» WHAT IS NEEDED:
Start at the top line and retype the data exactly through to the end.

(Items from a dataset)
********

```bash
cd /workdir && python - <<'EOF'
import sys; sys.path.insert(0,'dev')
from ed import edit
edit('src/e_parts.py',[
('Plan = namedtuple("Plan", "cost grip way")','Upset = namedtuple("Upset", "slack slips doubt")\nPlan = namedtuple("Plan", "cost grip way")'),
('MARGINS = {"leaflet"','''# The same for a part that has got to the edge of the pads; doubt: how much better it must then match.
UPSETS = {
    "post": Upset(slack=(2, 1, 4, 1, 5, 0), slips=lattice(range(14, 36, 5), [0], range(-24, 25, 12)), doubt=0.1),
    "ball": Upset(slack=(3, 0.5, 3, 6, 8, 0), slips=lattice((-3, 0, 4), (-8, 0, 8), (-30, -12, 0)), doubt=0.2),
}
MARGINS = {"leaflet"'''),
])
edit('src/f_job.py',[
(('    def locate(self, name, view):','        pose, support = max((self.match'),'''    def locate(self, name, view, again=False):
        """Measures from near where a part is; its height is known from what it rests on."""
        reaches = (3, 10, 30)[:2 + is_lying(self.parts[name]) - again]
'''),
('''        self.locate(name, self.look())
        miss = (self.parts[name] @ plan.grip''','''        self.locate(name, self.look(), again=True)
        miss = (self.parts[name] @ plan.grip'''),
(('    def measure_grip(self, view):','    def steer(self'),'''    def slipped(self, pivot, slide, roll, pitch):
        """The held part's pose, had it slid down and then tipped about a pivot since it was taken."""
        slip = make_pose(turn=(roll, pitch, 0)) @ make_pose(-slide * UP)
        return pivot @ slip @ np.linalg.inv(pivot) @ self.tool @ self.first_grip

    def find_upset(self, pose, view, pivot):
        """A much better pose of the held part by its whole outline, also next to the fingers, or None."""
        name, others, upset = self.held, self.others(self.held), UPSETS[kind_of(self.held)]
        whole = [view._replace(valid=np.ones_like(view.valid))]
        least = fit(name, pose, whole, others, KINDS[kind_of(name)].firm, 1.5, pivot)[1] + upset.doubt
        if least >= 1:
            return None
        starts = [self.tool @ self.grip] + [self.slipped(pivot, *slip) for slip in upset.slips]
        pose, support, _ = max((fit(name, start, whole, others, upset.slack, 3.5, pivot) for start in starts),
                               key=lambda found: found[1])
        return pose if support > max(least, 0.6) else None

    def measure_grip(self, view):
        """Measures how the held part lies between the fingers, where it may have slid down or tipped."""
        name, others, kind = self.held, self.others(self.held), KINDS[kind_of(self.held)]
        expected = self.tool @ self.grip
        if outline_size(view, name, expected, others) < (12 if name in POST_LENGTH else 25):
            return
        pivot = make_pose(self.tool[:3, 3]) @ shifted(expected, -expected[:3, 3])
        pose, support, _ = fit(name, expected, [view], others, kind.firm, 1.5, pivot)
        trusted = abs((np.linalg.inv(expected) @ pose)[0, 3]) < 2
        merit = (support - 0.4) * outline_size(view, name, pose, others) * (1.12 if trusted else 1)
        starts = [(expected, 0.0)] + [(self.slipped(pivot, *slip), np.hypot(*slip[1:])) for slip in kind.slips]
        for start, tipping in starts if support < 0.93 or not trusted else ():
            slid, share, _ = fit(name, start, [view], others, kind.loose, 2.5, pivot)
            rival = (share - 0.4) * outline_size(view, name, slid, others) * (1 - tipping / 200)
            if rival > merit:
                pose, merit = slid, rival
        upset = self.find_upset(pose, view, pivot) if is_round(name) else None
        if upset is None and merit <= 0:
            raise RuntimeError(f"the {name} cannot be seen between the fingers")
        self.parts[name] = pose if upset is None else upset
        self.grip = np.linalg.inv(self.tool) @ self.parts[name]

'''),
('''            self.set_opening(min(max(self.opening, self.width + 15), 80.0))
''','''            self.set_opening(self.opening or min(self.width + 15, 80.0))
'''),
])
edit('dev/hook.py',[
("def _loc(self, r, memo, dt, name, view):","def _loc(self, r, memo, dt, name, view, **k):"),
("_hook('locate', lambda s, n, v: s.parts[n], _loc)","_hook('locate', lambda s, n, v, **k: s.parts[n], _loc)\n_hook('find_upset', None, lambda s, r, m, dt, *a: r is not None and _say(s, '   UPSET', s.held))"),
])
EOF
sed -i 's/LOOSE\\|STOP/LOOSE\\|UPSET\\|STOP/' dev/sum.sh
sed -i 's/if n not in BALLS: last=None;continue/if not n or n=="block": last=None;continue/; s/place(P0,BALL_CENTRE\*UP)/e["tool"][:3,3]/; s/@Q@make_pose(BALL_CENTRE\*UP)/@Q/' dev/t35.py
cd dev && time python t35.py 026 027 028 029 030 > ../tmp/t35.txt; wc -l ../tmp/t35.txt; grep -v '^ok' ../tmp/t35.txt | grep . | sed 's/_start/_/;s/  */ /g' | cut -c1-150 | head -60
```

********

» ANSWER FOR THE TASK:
```bash
cd /workdir && python - <<'EOF'
import sys; sys.path.insert(0,'dev')
from ed import edit
edit('src/e_parts.py',[
('Plan = namedtuple("Plan", "cost grip way")','Upset = namedtuple("Upset", "slack slips doubt")\nPlan = namedtuple("Plan", "cost grip way")'),
('MARGINS = {"leaflet"','''# The same for a part that has got to the edge of the pads; doubt: how much better it must then match.
UPSETS = {
    "post": Upset(slack=(2, 1, 4, 1, 5, 0), slips=lattice(range(14, 36, 5), [0], range(-24, 25, 12)), doubt=0.1),
    "ball": Upset(slack=(3, 0.5, 3, 6, 8, 0), slips=lattice((-3, 0, 4), (-8, 0, 8), (-30, -12, 0)), doubt=0.2),
}
MARGINS = {"leaflet"'''),
])
edit('src/f_job.py',[
(('    def locate(self, name, view):','        pose, support = max((self.match'),'''    def locate(self, name, view, again=False):
        """Measures from near where a part is; its height is known from what it rests on."""
        reaches = (3, 10, 30)[:2 + is_lying(self.parts[name]) - again]
'''),
('''        self.locate(name, self.look())
        miss = (self.parts[name] @ plan.grip''','''        self.locate(name, self.look(), again=True)
        miss = (self.parts[name] @ plan.grip'''),
(('    def measure_grip(self, view):','    def steer(self'),'''    def slipped(self, pivot, slide, roll, pitch):
        """The held part's pose, had it slid down and then tipped about a pivot since it was taken."""
        slip = make_pose(turn=(roll, pitch, 0)) @ make_pose(-slide * UP)
        return pivot @ slip @ np.linalg.inv(pivot) @ self.tool @ self.first_grip

    def find_upset(self, pose, view, pivot):
        """A much better pose of the held part by its whole outline, also next to the fingers, or None."""
        name, others, upset = self.held, self.others(self.held), UPSETS[kind_of(self.held)]
        whole = [view._replace(valid=np.ones_like(view.valid))]
        least = fit(name, pose, whole, others, KINDS[kind_of(name)].firm, 1.5, pivot)[1] + upset.doubt
        if least >= 1:
            return None
        starts = [self.tool @ self.grip] + [self.slipped(pivot, *slip) for slip in upset.slips]
        pose, support, _ = max((fit(name, start, whole, others, upset.slack, 3.5, pivot) for start in starts),
                               key=lambda found: found[1])
        return pose if support > max(least, 0.6) else None

    def measure_grip(self, view):
        """Measures how the held part lies between the fingers, where it may have slid down or tipped."""
        name, others, kind = self.held, self.others(self.held), KINDS[kind_of(self.held)]
        expected = self.tool @ self.grip
        if outline_size(view, name, expected, others) < (12 if name in POST_LENGTH else 25):
            return
        pivot = make_pose(self.tool[:3, 3]) @ shifted(expected, -expected[:3, 3])
        pose, support, _ = fit(name, expected, [view], others, kind.firm, 1.5, pivot)
        trusted = abs((np.linalg.inv(expected) @ pose)[0, 3]) < 2
        merit = (support - 0.4) * outline_size(view, name, pose, others) * (1.12 if trusted else 1)
        starts = [(expected, 0.0)] + [(self.slipped(pivot, *slip), np.hypot(*slip[1:])) for slip in kind.slips]
        for start, tipping in starts if support < 0.93 or not trusted else ():
            slid, share, _ = fit(name, start, [view], others, kind.loose, 2.5, pivot)
            rival = (share - 0.4) * outline_size(view, name, slid, others) * (1 - tipping / 200)
            if rival > merit:
                pose, merit = slid, rival
        upset = self.find_upset(pose, view, pivot) if is_round(name) else None
        if upset is None and merit <= 0:
            raise RuntimeError(f"the {name} cannot be seen between the fingers")
        self.parts[name] = pose if upset is None else upset
        self.grip = np.linalg.inv(self.tool) @ self.parts[name]

'''),
('''            self.set_opening(min(max(self.opening, self.width + 15), 80.0))
''','''            self.set_opening(self.opening or min(self.width + 15, 80.0))
'''),
])
edit('dev/hook.py',[
("def _loc(self, r, memo, dt, name, view):","def _loc(self, r, memo, dt, name, view, **k):"),
("_hook('locate', lambda s, n, v: s.parts[n], _loc)","_hook('locate', lambda s, n, v, **k: s.parts[n], _loc)\n_hook('find_upset', None, lambda s, r, m, dt, *a: r is not None and _say(s, '   UPSET', s.held))"),
])
EOF
sed -i 's/LOOSE\\|STOP/LOOSE\\|UPSET\\|STOP/' dev/sum.sh
sed -i 's/if n not in BALLS: last=None;continue/if not n or n=="block": last=None;continue/; s/place(P0,BALL_CENTRE\*UP)/e["tool"][:3,3]/; s/@Q@make_pose(BALL_CENTRE\*UP)/@Q/' dev/t35.py
cd dev && time python t35.py 026 027 028 029 030 > ../tmp/t35.txt; wc -l ../tmp/t35.txt; grep -v '^ok' ../tmp/t35.txt | grep . | sed 's/_start/_/;s/  */ /g' | cut -c1-150 | head -60
```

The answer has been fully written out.